Will networking make public transport the mode of choice?Posted: February 1, 2011
According to a report in The Age last month, new research published in the latest issue of Australian Planner shows that higher suburban densities are not a precondition for vastly better public transport. Reporter Andrew West says:
City dwellers have been presented with a false choice – live in apartments and enjoy good public transport or retain the house and land and rely on cars
The research by Dr John Stone and Dr Paul Mees contends that it is not necessary to intensify land-use across the whole city before significant improvement in both patronage and economic efficiency of public transport becomes possible.
They say the contribution made by urban consolidation “to recent public transport patronage growth is modest and makes little impact on the density of the whole urban region”. Most residents of Australian cities will continue to live in houses and suburban subdivisions that are already built so “alternatives to the car will need to be effective at existing urban residential densities”.
They argue instead for a ‘networked’ model of public transport. Improving the way existing public transport resources are managed – especially by providing higher frequencies and improving coordination between services and between modes – will yield significantly higher transit patronage in the suburbs without the need for broadbrush increases in density.
I’ve argued before that increasing residential density, by itself, will not necessarily increase public transport patronage significantly, much less shift travellers out of their cars in large numbers.
I’ve also argued that there are generally better gains to be had from using existing resources more efficiently rather than relying on strategies based around huge new infrastructure investments or massive land use changes.
And I think the idea of networking public transport is absolutely critical. By embracing transfers, networking provides faster travel paths to all parts of the metropolitan area than is possible by radial routing.
However it’s not obvious to me that ‘networked’ public transport, by itself, would have the sort of major impact on mode share in the suburbs implied by The Age’s report. I can see that it would make public transport much better for existing users and I’ve no doubt it would increase patronage, but I’m not persuaded that it would be enough to address the ‘false choice’ that The Age says Melburnites have been presented with.

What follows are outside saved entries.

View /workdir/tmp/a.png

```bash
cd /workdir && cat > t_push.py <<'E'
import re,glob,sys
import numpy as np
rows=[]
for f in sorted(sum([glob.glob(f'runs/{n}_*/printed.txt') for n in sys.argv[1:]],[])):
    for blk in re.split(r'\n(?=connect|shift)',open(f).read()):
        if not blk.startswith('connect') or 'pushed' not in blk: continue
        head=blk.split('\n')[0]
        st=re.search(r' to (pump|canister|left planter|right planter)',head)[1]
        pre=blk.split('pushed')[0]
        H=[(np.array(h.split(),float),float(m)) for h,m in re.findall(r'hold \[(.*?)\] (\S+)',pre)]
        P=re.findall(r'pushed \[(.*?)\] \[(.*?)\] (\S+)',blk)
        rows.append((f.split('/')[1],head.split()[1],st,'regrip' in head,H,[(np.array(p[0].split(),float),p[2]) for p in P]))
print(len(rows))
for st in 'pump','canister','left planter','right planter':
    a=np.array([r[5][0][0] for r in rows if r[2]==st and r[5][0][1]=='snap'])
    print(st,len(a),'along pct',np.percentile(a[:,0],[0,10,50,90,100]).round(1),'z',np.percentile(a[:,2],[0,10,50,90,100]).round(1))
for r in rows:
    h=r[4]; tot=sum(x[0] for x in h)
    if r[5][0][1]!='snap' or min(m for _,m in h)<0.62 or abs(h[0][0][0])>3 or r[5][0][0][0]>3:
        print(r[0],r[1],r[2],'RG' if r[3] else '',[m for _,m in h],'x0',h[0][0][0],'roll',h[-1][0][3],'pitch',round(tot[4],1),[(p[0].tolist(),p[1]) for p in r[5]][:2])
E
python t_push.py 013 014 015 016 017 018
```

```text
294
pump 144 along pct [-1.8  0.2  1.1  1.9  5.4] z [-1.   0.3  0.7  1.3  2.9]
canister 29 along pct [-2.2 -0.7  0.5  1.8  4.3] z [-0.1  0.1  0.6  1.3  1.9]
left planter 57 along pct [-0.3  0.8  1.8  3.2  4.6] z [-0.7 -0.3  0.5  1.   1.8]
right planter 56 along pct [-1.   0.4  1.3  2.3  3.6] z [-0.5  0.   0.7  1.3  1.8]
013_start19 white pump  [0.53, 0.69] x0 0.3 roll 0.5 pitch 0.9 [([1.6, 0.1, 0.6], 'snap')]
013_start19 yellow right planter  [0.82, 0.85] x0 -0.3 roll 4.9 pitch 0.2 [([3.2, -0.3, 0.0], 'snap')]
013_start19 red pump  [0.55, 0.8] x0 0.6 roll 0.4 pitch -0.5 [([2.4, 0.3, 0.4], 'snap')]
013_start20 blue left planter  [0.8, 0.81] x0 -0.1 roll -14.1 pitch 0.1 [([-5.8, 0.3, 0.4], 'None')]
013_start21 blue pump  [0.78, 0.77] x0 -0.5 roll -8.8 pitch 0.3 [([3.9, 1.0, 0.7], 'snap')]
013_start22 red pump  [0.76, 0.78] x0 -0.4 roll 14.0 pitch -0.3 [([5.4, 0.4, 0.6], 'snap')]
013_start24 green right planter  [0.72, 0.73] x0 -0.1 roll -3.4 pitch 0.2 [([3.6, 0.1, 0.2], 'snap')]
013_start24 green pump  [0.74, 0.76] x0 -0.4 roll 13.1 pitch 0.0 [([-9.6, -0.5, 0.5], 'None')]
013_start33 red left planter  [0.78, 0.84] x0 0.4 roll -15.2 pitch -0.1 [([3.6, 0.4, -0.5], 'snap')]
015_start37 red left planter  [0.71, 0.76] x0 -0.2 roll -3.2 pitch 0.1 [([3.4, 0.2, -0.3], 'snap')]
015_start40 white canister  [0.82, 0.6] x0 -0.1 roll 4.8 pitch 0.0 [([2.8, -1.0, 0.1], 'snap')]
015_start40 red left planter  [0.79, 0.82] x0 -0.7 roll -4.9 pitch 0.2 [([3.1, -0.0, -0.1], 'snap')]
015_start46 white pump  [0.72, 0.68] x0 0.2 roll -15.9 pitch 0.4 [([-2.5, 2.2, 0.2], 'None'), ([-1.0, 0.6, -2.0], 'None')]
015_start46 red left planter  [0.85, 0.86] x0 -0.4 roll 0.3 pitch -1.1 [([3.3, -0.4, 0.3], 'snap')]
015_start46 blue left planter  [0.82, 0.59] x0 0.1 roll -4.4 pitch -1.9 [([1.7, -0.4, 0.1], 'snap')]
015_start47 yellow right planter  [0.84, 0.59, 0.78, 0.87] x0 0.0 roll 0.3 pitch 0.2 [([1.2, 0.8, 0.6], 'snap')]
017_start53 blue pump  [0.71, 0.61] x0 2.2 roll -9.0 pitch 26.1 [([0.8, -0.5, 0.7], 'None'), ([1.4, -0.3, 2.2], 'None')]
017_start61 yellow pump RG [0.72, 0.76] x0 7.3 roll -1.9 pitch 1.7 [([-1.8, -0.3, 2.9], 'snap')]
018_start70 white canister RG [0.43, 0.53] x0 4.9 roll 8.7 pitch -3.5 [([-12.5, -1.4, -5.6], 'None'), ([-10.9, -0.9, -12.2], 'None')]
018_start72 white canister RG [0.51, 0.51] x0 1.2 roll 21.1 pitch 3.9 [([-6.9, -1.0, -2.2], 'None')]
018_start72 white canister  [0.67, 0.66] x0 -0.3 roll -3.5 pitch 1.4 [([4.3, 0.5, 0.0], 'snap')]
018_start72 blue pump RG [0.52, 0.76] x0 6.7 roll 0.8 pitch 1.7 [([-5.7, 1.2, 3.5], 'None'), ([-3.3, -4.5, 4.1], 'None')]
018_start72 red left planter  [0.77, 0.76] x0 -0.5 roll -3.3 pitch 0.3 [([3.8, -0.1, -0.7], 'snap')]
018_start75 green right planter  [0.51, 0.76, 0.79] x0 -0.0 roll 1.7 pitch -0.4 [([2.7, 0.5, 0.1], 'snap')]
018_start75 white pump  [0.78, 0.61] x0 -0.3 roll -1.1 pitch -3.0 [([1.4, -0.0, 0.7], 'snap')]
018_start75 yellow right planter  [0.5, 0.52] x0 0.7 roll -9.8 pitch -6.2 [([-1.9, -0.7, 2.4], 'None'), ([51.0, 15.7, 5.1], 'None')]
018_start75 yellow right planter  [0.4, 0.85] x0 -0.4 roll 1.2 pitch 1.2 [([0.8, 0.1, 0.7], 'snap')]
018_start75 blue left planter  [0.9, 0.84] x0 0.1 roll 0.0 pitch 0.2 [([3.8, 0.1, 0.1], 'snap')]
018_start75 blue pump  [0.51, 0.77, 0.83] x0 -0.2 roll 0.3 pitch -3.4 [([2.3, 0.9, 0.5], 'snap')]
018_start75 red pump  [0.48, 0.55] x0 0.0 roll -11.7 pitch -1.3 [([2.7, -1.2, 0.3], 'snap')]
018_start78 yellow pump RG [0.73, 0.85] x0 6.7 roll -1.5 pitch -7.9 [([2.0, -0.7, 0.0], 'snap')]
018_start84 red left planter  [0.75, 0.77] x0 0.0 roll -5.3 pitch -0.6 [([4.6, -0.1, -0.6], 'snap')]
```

The key problem for public transport in the suburbs is competition from the car. For the vast bulk of trips – especially the non-work trips which comprise the lion’s share of all journeys – cars are simply faster and more convenient. Suburbanites recognise this and are prepared to pay more to get that speed and flexibility.
The ‘networked’ model relies on transfers. Even with the sorts of ten minute frequencies proposed by the authors, a journey involving even one modal change will in the great bulk of cases take longer than one taken by car. A properly networked system is a huge boon for ‘captive’ public transport users but doesn’t do enough to redress the advantages of the car for those who have a choice of mode.
The only situation in which public transport really comes in to its own is for trips where the car has been neutered. In Australian cities that’s primarily work journeys to the CBD.
The reason public transport wins a high share of trips to the CBD is largely because the car is throttled by factors like high parking charges and traffic congestion. Unlike in the suburbs, public transport in the CBD and surrounding areas can out-compete cars. And the CBD has that advantage principally because high density non-residential activities, especially jobs, create conditions that are antithetical to cars.
With public transport’s share of CBD commutes now approaching 70% in Melbourne, there’s probably not a lot of room left for further increases in its mode share (even assuming adequate spare capacity). Most of the remaining car travel to the CBD is by workers whose vehicles are subsidised in some way by their employers e.g. cheap or free parking. They will be very hard to shift.
Work journeys, however, only account for a minority of all trips. And the CBD only has a minority of all metropolitan jobs (in Melbourne, around 15%).
The great majority of suburban residents work in dispersed locations within the suburbs where the obstacles to the car are nowhere near as formidable as they are in or close to the city centre. And the great majority of trips are in any case accounted for by non-work trips, which are the least amenable to public transport.
Astronomically higher petrol prices could possibly throttle the car in the suburbs, but it’s very likely drivers would respond by switching to more fuel-efficient cars and alternative fuels.
Spreading traffic congestion will be a major disincentive to car travel in the suburbs, at least for work journeys, but that’s an inefficient way to promote mode shift. More importantly though, jobs and people are likely to continue to do what they’ve always done in Australian cities when confronted with congestion – spread further out to escape it.
Road pricing is the obvious way to make public transport more competitive with cars in the suburbs.
Drs Stone and Mees are right to advocate better networking of public transport – it’s essential. We’re not going to get lots of new rail lines in the foreseeable future, so the only feasible way to get a decent public transport system is if we maximise the interconnectedness of the existing infrastructure. That will make public transport users better off and win some trips away from cars, but it won’t have a really dramatic impact on mode share unless simultaneous and complementary action is taken to make cars less competitive.